Sometimes, if one gently touches exposed
metalwork on a mains powered equipment, a slight tingling or
rubbery feeling is experienced. This is usually, but not always,
confined to items having two-wire mains cables. It rarely occurs
with an equipment having a 3-wire mains lead because the rule
is that, unless special arrangements have been made, any exposed
metalwork is likely to be grounded. That is.. connected securely
to the earth pin of the mains plug. Mains wiring should have
been tested to ensure that all mains socket earth pins are properly
wired to the ground circuit and there's a maximum resistance
for this circuit, measured in fractions of an ohm, before the
ground can be deemed satisfactory. Therefore any two items with
3-pin mains plugs and 3-wire cables should have very close to
zero volts between any of their exposed metalwork, which includes
their input-output connector metal casings. Assuming two things
of course.. first that the items are properly plugged into mains
sockets and secondly that either item is not a "double-insulated"

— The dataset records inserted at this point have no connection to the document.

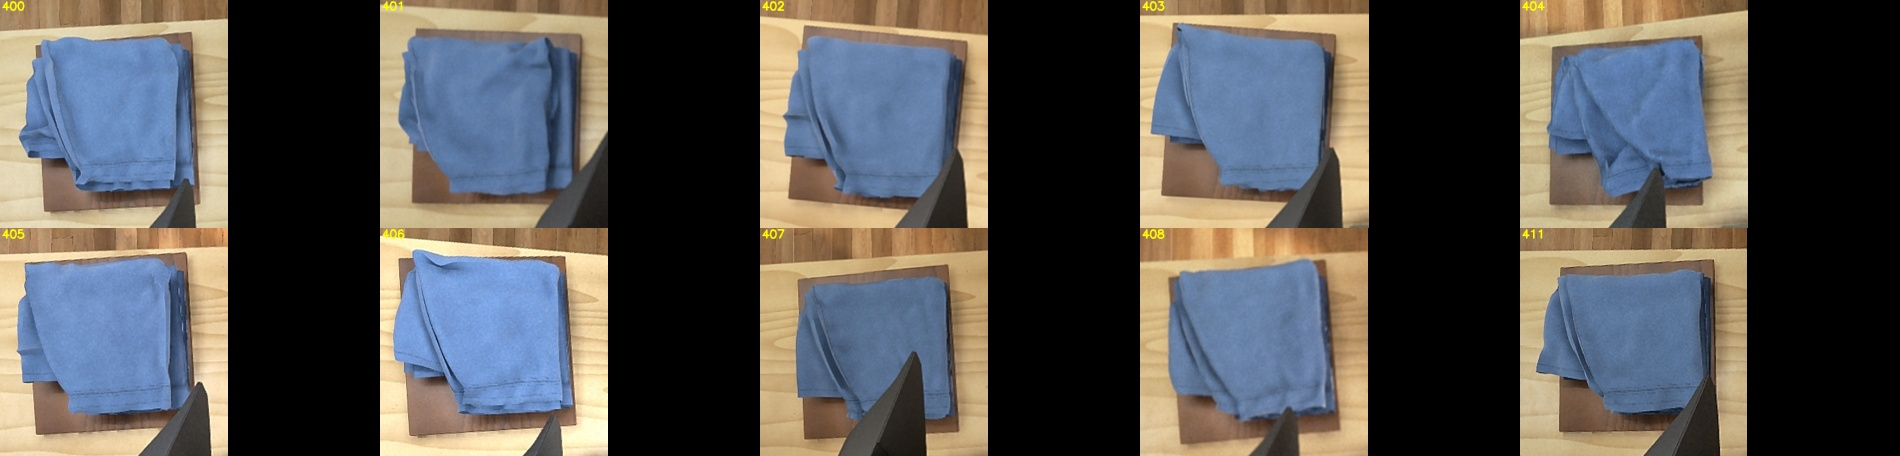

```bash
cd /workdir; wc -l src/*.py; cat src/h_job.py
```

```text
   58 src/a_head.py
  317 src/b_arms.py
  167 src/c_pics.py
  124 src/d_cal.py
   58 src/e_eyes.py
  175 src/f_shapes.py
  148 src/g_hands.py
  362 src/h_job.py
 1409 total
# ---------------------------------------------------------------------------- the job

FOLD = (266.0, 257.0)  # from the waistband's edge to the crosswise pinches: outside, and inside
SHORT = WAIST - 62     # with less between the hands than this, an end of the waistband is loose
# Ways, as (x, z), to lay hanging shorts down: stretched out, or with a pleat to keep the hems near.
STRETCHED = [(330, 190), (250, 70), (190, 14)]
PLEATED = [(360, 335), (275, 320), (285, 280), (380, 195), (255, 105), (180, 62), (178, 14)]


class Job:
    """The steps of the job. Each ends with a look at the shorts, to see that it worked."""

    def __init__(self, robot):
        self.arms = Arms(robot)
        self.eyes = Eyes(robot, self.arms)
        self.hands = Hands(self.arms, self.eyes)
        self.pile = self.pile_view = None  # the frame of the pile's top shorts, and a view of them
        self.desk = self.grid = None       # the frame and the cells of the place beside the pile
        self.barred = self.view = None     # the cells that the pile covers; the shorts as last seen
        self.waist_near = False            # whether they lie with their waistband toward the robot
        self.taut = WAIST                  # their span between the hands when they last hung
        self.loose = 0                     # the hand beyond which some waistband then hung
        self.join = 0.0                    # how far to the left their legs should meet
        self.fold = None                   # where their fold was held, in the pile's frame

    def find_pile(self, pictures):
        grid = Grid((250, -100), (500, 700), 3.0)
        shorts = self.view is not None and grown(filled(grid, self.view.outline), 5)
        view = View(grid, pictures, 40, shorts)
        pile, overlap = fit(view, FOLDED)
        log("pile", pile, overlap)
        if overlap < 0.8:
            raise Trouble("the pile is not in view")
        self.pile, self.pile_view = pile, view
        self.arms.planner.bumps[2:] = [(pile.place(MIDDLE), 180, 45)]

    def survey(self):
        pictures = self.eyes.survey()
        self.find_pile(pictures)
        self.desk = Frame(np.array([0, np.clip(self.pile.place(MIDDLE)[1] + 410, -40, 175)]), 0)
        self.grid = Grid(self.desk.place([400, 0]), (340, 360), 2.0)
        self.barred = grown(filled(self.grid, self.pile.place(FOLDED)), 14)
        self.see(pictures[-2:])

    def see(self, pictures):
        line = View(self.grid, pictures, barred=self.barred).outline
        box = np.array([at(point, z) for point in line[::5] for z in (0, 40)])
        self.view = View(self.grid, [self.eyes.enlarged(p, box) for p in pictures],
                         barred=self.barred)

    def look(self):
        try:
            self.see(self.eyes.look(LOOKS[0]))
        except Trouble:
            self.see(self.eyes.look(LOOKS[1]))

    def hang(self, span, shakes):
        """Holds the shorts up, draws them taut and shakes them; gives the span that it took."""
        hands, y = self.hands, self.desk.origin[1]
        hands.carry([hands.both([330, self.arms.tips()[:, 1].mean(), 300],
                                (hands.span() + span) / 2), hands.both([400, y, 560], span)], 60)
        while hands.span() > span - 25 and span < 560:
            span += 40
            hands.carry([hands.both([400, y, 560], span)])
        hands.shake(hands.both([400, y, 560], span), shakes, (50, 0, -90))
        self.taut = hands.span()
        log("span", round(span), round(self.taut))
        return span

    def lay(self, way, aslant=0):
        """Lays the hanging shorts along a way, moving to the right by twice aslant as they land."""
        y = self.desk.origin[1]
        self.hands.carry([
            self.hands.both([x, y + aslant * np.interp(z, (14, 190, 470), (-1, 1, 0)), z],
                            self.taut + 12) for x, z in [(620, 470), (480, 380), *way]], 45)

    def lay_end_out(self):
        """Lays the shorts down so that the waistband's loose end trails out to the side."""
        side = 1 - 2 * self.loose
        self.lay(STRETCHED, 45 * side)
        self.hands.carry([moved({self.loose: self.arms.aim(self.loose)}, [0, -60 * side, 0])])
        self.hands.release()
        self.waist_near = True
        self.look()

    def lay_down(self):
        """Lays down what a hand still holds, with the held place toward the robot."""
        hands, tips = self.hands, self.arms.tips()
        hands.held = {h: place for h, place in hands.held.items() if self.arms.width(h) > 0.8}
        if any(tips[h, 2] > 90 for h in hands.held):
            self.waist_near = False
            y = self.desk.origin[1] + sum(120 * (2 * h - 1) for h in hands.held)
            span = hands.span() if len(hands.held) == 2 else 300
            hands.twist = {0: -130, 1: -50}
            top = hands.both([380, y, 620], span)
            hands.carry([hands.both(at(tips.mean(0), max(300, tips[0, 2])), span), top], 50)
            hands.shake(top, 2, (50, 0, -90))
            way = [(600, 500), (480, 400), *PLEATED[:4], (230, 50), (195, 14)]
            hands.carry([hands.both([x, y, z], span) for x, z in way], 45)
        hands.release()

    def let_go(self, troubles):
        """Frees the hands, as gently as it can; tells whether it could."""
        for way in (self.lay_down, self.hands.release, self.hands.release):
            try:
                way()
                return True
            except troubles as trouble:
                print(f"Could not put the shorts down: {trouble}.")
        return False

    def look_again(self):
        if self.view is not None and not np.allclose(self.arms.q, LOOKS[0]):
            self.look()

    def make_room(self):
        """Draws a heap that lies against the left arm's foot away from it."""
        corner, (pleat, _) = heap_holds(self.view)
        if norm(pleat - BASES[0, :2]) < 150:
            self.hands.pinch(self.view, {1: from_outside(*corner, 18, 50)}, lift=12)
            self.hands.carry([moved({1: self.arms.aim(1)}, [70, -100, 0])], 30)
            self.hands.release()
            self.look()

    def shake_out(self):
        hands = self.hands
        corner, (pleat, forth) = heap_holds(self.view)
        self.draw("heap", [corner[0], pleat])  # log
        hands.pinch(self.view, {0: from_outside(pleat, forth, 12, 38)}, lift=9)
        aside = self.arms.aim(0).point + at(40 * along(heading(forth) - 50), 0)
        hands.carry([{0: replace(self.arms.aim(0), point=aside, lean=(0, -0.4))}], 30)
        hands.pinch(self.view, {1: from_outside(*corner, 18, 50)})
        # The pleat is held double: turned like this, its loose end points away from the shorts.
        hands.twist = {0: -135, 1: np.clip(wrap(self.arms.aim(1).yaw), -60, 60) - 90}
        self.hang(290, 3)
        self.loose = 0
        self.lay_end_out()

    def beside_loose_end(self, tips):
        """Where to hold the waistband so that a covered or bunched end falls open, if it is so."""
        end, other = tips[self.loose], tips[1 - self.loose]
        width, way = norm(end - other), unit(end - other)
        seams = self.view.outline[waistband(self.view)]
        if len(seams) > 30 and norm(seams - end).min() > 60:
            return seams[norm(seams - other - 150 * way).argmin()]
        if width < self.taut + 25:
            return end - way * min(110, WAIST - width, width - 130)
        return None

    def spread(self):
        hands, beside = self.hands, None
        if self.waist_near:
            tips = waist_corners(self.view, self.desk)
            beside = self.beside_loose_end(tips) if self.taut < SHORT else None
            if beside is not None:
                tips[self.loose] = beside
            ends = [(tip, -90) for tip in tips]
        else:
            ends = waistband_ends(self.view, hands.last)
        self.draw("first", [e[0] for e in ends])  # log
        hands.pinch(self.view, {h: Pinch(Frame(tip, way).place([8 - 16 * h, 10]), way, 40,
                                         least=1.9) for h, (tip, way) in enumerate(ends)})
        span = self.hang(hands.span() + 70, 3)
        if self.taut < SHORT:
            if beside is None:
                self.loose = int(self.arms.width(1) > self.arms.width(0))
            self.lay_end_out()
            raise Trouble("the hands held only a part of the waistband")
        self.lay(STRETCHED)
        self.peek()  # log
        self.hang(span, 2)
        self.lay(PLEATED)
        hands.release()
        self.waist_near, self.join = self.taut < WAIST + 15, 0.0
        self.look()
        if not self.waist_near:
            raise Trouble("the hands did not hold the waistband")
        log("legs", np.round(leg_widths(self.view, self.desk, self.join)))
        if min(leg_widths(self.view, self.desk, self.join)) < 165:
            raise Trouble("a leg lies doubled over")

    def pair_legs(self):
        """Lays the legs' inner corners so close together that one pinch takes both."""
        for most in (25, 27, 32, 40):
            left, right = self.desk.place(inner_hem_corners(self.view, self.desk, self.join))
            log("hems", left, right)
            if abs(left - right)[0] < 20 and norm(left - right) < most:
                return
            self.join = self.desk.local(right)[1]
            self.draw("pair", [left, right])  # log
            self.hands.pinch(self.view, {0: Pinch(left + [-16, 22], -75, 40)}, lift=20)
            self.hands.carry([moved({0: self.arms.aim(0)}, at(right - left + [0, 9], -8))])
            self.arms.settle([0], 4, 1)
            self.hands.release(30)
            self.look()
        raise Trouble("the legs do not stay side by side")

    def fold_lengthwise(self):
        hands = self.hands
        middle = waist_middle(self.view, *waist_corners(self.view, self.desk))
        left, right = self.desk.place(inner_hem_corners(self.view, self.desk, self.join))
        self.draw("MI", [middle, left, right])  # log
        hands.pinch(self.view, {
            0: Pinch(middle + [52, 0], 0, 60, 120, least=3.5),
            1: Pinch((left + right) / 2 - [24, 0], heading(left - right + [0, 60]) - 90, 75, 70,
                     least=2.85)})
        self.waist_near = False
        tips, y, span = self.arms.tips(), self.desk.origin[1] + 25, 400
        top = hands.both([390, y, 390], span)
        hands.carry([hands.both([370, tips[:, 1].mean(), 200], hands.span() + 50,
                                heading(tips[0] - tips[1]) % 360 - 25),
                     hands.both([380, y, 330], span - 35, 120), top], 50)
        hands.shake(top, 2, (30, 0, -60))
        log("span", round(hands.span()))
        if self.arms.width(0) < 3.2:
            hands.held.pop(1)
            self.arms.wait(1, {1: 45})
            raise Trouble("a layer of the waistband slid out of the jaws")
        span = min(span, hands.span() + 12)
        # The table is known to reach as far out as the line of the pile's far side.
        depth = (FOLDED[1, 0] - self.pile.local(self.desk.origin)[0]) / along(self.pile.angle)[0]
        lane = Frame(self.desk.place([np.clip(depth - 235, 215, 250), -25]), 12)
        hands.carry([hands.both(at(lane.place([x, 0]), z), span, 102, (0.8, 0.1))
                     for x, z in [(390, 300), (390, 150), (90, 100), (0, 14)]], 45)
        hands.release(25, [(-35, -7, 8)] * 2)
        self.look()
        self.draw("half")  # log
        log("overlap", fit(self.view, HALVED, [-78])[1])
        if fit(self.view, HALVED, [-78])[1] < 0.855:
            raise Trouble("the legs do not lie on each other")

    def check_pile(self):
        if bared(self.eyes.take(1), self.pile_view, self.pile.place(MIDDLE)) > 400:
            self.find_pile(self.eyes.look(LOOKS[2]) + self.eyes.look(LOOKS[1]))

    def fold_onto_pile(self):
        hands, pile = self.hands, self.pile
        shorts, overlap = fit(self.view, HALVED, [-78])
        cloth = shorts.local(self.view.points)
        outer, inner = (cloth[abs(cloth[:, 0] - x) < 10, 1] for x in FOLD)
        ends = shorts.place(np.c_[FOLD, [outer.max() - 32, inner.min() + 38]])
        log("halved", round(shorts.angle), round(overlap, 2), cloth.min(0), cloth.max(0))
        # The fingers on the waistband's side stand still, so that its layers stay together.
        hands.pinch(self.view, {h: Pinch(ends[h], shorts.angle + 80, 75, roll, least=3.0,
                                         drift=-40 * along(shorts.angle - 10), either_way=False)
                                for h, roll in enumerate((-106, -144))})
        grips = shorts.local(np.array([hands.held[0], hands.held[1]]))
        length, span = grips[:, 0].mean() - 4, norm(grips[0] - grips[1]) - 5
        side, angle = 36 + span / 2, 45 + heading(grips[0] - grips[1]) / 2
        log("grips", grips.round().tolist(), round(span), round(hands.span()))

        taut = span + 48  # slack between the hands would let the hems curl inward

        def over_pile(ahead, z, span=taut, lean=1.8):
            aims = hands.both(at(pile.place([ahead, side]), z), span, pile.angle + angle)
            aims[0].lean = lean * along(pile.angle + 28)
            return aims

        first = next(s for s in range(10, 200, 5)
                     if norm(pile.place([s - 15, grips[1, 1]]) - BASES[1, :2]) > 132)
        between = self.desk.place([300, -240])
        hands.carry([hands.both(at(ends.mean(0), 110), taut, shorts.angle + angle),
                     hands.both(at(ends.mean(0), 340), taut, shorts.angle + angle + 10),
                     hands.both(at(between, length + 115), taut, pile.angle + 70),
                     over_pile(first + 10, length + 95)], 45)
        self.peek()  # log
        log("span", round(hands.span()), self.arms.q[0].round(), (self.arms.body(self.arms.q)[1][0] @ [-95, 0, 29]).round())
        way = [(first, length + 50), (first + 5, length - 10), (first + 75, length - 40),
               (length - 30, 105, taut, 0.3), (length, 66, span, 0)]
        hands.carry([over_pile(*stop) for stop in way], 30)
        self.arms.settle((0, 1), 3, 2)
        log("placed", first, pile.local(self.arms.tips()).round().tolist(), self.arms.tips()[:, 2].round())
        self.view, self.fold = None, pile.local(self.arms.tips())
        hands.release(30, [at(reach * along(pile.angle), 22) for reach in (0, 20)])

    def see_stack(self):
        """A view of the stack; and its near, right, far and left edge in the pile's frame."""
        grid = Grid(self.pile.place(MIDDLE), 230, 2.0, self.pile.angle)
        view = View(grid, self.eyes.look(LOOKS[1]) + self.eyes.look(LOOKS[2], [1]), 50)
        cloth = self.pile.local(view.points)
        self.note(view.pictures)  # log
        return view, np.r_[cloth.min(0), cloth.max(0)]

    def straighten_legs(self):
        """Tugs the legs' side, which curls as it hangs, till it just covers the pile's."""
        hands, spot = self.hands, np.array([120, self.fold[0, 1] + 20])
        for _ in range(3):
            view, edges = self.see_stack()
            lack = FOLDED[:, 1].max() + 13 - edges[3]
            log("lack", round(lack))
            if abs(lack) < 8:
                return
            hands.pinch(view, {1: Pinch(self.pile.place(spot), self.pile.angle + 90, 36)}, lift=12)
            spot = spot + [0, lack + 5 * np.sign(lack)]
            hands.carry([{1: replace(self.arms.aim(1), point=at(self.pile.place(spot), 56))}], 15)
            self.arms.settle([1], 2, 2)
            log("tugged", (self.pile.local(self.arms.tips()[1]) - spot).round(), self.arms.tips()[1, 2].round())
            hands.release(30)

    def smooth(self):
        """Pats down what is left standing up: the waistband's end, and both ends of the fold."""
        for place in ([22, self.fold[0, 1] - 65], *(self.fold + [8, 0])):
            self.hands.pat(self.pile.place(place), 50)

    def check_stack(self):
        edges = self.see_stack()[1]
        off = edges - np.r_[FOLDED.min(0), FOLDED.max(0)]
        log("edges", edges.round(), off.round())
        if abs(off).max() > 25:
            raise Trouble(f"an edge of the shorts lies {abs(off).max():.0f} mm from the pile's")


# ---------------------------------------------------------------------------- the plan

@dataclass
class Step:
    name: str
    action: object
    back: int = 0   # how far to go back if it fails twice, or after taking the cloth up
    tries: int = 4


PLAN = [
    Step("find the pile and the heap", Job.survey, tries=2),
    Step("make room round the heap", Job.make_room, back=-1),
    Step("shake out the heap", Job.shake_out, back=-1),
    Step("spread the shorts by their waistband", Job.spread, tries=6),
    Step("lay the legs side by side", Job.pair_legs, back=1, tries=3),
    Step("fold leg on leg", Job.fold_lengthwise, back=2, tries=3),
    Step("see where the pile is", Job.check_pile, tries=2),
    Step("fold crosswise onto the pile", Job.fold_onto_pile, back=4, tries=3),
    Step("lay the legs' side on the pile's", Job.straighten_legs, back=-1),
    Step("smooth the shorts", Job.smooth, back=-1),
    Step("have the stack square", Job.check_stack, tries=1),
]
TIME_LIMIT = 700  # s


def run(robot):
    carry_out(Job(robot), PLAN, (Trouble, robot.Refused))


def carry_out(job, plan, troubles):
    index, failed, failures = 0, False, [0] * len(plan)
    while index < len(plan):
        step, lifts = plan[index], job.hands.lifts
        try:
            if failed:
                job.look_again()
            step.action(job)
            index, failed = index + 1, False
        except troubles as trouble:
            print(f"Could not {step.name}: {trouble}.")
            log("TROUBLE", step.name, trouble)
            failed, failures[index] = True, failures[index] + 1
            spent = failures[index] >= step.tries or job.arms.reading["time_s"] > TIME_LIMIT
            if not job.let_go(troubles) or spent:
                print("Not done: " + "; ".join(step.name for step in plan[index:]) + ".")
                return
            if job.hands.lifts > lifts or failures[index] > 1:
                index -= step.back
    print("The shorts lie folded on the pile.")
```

device. I guess that the latter is designed so that a single
wiring fault cannot place any exposed metalwork at mains potential
and because of this any exposed metal can be left unconnected
to ground or floating.
Anyway, back to the zapping problem
which is the reason for writing all this. It's all very well
having a good specification for things with 3-wire cables and
3-pin connectors but what about things with 2-wire cables such
as VCRs. Safety-wise the "double-insulated" specification
should come into play and any exposed metalwork should be safe
to touch. But is it? Back to the rubbery feeling when one touches
exposed metalwork. In most instances things like VCRs when installed
in a normal environment will be grounded to mains earth. This
might be via coax cable outer braid, an aerial booster power
supply or even your chimney lashing kit. Not always though. I
have come across TV installations where everything is insulated
from mains earth and when fitting an aerial more than slight
shocks result when grasping metalwork up on the chimney. Why
is this? Usually mains input circuits carry some sort of filtering.
Not always, but sometimes, the live mains terminal will be connected
to the chassis of an equipment via a capacitor. This component
can pass alternating current from live to chassis and from there
via a finger to ground where it attempts to rejoin at the mains
supply generator or distribution system earthing arrangements.
So if we have one or a number of interconnected
equipments, all carrying two-wire mains cables there will always
potentially be a small alternating current wishing to escape
to earth. I say "potentially" because if one was to
measure the AC voltage between the 2-wire equipment chassis and
earth you would observe, on a high impedance voltmeter, up to
250 volts of potential difference. Given a loop resistance of
lots of ohms this potential difference cannot produce much in
the way of current... but the body can sense extremely small
currents hence the tingling or rubbery effect.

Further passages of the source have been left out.